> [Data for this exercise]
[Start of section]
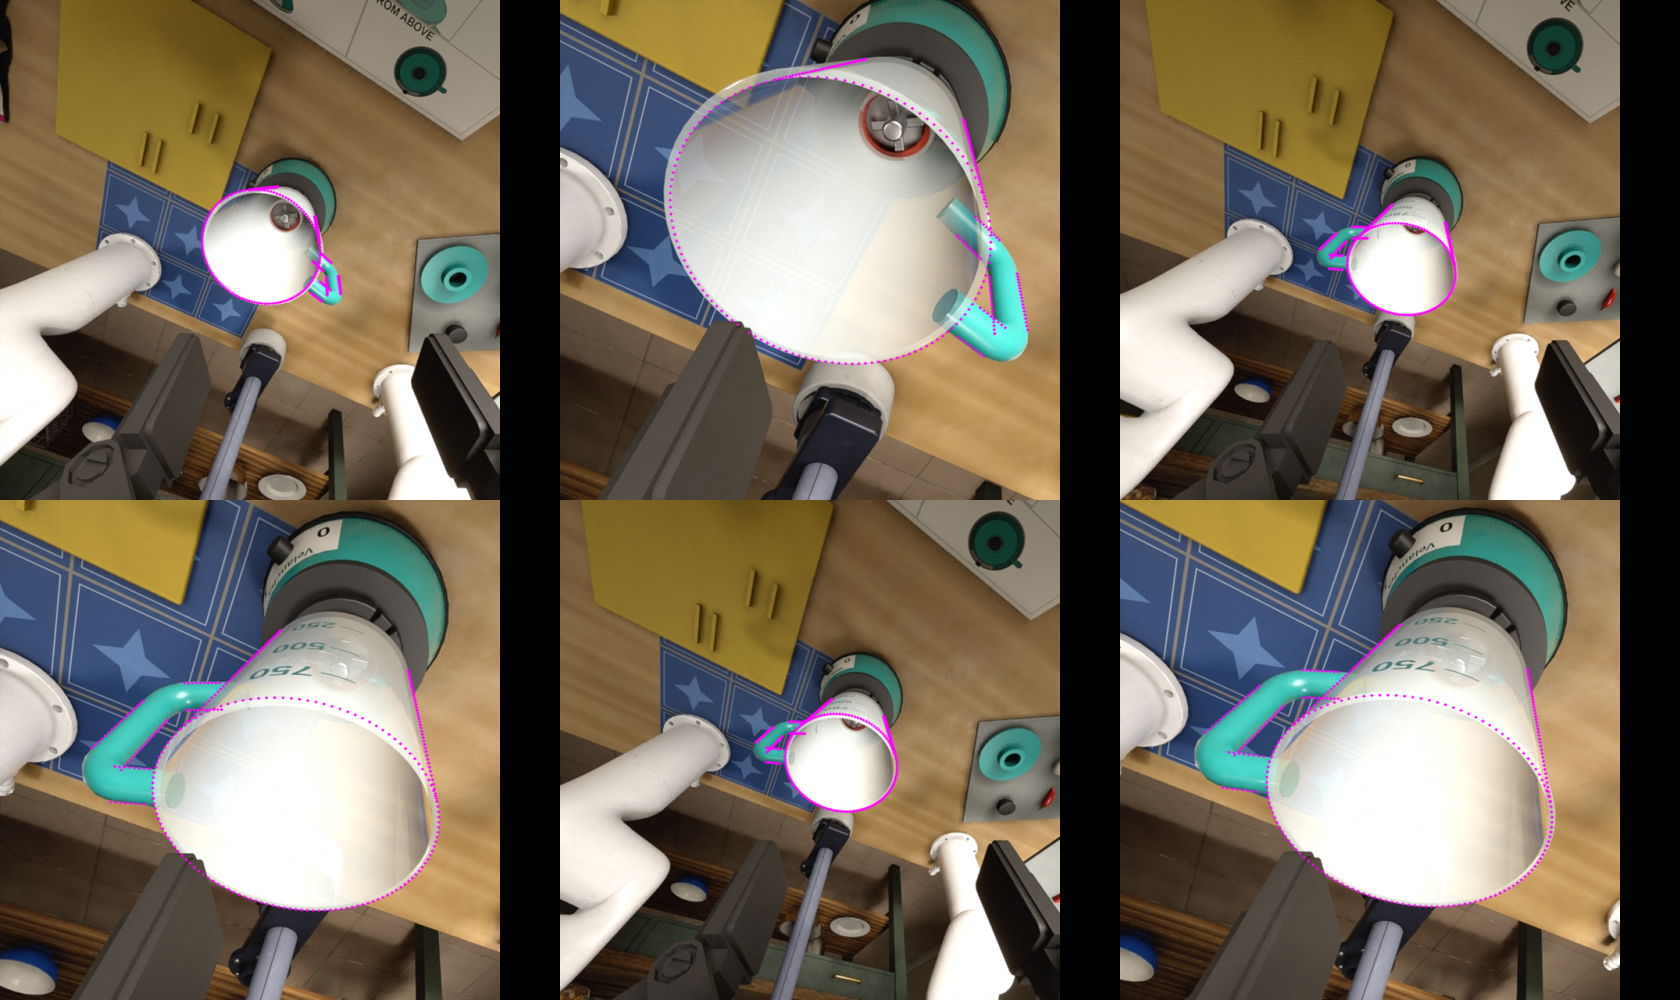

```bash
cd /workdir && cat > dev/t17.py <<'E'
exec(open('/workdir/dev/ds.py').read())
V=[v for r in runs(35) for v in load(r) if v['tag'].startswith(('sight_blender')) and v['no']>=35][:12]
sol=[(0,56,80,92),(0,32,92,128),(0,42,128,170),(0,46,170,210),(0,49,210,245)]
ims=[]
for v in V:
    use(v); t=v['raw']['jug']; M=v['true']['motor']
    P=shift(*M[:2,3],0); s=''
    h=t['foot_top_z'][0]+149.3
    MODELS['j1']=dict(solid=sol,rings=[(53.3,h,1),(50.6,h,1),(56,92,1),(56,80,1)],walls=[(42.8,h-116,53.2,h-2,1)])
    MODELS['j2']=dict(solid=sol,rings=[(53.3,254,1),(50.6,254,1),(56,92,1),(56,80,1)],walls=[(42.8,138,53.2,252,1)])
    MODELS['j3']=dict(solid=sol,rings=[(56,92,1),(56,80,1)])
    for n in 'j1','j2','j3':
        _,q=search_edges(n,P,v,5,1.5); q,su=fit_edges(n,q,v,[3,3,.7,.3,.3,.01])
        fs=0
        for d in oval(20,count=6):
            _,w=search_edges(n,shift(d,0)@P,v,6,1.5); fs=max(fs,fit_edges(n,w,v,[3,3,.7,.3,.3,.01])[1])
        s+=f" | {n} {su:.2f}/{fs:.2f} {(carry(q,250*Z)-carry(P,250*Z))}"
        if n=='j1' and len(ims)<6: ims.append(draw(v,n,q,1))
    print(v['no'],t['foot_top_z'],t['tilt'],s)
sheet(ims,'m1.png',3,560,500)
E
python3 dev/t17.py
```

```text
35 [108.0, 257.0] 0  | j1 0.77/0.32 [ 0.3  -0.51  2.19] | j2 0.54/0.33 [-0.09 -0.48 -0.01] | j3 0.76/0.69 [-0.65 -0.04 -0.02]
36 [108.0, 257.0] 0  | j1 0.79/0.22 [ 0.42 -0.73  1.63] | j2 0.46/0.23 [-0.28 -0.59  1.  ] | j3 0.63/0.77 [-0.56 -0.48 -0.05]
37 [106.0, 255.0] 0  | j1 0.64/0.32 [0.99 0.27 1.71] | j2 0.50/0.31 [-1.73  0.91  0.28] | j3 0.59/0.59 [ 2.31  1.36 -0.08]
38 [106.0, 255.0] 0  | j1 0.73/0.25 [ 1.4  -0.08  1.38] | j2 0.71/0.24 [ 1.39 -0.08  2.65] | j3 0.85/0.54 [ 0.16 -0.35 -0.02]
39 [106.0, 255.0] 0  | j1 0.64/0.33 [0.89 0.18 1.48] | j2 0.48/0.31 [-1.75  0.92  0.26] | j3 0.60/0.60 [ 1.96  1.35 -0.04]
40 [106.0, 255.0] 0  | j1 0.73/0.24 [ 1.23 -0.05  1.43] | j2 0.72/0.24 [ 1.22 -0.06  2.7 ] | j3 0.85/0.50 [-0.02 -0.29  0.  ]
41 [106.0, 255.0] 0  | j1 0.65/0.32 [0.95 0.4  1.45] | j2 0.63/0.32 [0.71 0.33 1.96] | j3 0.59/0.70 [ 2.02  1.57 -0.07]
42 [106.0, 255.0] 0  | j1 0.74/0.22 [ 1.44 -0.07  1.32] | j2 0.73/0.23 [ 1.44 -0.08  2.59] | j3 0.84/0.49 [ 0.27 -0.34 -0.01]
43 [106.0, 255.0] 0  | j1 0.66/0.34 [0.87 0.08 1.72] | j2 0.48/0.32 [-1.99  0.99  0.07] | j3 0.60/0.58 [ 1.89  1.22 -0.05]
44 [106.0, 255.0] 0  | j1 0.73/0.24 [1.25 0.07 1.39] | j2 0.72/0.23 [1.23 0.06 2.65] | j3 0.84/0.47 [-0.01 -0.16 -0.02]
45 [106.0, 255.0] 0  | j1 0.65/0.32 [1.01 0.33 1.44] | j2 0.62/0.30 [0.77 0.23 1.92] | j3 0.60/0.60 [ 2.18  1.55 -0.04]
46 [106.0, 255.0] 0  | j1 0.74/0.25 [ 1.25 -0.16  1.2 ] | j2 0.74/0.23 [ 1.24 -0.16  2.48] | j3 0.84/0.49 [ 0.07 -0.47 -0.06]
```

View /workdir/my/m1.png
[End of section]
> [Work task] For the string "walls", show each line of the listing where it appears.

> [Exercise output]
    MODELS['j1']=dict(solid=sol,rings=[(53.3,h,1),(50.6,h,1),(56,92,1),(56,80,1)],walls=[(42.8,h-116,53.2,h-2,1)])
    MODELS['j2']=dict(solid=sol,rings=[(53.3,254,1),(50.6,254,1),(56,92,1),(56,80,1)],walls=[(42.8,138,53.2,252,1)])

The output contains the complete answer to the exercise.